Sovereign investors are facing a tougher environment for dealmaking as rising protectionism threatens to curb inward investment and stunt trade, suggesting private market activity may have plateaued, a co-author of a report out on Monday said.

In recent years sovereign wealth funds (SWFs) have ramped up their exposure to real assets, snapping up iconic skyscrapers in London and Manhattan, luxury hotels and multi-year concessions for Australian ports.

The aim was to tap the “illiquidity premium” on offer for investors able to tie up capital for longer as an alternative to low-yielding government bonds.

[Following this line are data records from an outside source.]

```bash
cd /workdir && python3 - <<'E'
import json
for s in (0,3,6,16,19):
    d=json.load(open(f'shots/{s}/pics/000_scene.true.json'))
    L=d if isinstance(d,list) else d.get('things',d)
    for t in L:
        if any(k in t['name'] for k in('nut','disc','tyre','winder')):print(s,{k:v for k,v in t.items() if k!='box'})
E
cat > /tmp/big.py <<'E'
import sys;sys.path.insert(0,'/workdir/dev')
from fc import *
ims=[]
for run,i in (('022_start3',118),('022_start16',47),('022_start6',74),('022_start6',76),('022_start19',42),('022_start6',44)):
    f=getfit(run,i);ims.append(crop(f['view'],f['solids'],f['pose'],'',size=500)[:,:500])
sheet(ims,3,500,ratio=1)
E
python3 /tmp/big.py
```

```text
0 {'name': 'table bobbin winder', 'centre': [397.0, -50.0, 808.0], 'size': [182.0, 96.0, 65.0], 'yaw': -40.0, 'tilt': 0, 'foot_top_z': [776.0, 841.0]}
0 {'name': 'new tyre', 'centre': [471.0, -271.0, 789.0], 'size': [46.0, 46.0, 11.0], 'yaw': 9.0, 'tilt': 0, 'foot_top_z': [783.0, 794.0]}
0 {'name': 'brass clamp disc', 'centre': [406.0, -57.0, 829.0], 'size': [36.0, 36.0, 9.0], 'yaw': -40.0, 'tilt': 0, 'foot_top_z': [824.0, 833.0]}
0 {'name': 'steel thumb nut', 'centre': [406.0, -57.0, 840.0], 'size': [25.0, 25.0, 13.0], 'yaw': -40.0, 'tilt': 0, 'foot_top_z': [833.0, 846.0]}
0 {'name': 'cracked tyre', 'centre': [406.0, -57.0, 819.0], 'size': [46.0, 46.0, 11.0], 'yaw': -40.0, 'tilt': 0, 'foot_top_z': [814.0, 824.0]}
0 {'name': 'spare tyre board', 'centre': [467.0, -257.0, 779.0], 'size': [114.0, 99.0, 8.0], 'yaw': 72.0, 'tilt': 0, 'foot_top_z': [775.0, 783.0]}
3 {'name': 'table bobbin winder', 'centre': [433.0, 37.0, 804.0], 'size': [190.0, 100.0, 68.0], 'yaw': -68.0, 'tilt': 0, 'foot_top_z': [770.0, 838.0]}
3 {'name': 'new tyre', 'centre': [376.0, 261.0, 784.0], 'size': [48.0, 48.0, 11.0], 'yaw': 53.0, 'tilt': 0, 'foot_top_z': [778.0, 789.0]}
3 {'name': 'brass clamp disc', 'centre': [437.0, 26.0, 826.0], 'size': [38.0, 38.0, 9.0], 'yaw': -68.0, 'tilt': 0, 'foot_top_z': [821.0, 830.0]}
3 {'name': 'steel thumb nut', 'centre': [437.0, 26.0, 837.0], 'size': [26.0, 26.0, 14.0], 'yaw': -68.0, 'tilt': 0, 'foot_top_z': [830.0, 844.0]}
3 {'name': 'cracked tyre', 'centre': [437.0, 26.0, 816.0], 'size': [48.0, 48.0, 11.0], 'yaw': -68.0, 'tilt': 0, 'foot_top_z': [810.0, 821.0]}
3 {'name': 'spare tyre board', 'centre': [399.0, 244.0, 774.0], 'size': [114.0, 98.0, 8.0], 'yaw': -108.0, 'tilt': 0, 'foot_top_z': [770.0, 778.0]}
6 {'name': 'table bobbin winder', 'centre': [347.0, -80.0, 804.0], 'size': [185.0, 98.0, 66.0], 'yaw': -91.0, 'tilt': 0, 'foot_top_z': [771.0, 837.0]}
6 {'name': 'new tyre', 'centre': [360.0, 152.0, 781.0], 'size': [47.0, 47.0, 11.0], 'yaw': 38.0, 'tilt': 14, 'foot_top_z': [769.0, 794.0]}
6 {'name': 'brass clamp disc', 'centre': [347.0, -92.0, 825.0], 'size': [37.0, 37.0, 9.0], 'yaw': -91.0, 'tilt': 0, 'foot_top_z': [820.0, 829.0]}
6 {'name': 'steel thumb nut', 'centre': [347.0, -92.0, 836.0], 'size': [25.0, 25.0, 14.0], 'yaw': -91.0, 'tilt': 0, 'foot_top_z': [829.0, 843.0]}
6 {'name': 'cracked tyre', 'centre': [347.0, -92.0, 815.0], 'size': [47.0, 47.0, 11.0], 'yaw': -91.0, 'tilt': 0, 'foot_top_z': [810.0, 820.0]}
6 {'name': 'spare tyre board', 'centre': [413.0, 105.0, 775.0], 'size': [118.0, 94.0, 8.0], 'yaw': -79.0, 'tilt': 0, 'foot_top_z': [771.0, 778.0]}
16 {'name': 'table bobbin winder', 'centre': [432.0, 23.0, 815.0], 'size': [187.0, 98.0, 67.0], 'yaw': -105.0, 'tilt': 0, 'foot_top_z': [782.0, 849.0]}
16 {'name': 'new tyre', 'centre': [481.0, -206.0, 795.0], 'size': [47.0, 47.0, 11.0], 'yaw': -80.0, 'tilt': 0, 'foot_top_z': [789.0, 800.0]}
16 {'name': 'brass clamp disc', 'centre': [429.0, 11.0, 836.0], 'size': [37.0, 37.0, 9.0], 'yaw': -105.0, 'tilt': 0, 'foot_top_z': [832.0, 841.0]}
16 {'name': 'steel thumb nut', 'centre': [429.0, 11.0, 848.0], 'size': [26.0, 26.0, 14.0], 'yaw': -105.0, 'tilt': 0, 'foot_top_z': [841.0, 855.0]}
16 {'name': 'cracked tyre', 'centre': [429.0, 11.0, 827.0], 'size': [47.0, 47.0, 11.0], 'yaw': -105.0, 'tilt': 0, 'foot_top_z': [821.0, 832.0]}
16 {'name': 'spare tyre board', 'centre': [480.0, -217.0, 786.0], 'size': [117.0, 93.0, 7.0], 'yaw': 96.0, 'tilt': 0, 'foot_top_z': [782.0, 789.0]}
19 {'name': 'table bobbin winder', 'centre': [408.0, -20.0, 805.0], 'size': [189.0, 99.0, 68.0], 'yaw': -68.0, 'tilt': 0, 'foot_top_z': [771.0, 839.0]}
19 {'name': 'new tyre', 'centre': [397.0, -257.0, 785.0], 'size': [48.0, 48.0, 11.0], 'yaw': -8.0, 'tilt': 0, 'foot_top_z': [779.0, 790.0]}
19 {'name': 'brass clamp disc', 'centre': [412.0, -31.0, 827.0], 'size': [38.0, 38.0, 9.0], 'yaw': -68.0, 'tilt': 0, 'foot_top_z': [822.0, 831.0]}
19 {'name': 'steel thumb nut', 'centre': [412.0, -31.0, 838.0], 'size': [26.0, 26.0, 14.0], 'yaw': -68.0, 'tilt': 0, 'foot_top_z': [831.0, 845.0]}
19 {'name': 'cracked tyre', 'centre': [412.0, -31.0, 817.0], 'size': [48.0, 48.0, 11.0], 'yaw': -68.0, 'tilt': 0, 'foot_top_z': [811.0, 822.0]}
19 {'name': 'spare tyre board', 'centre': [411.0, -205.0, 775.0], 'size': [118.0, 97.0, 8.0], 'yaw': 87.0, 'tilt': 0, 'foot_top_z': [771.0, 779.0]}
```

But Bernardo Bortolotti, director of the sovereign investment lab at Bocconi University and co-author of a report showing a slowdown in SWF real estate and infrastructure investment in 2017, said the high watermark for private dealmaking had passed.

This is partly because some Middle East funds have rebalanced their portfolios towards more liquid assets such as equities to accommodate drawdowns from cash-strapped governments needing to plug budget gaps.

But it’s also because the United States is locked in an increasingly bitter dispute with its key trading partners, potentially reducing trade and global economic growth.

Read: Over a third of sovereign wealth funds plan to cut equity holdings on trade war fears

Bortolotti warned that if exports fell, SWF growth rates and activity would also slow: “They still have $6 trillion-plus to deploy but we have a structural break in the accumulation of assets,” he said.

“We are at a turning point … Unless Asia can create an area of regional free trade to replace the intercontinental flows then the same issues that are emerging now in the Gulf could also emerge in Asia.”

In July, Singapore’s GIC, a big sovereign investor in real assets, said it expected lower long-term returns in an uncertain investment climate. This echoed comments from peer Temasek which is looking to temper the pace of its investments as trade tensions ratchet up. China’s CIC also expressed concerns.

According to the SWF investment activity report produced in association with the International Forum of SWFs (IFSWF), the number of property deals fell to 42 in 2017 from 77 a year earlier while infrastructure investments fell to 28 from 33.

Combined deal value fell to $23.2bn in 2017 from $25bn.

Read: Saudi’s Public Investment Fund climbs sovereign rankings after active 2017

SWFs are finding it more difficult to find suitable properties in the commercial and office space – traditionally favoured targets – as more investors have entered the market, driving up prices.

“There’s more competition from Chinese insurers and large Asian institutions looking at core real estate in London and New York,” said Victoria Barbary, IFSWF director of strategy and communications.

Growing protectionism is also likely to stymie foreign direct investment in strategic sectors, Bortolotti said.

“Investing in US infrastructure will be very difficult now from a political standpoint – any kind of investment from China will be more carefully scrutinised, and that is spilling over into Europe.”

The US wants to beef up the powers of its Committee on Foreign Investment in the United States (CFIUS) to review transactions for national security risks.

As a result, SWFs are turning to Asia and Latin America, often investing through tie-ups with government entities to mitigate risk. In 2017, they completed 17 direct investments in emerging market infrastructure, worth $3.8bn, versus 11 deals in developed markets, worth $4.2bn.

“Working with a local partner, which may be a sovereign fund or strategic fund, makes these investments a lot more attractive,” said Barbary.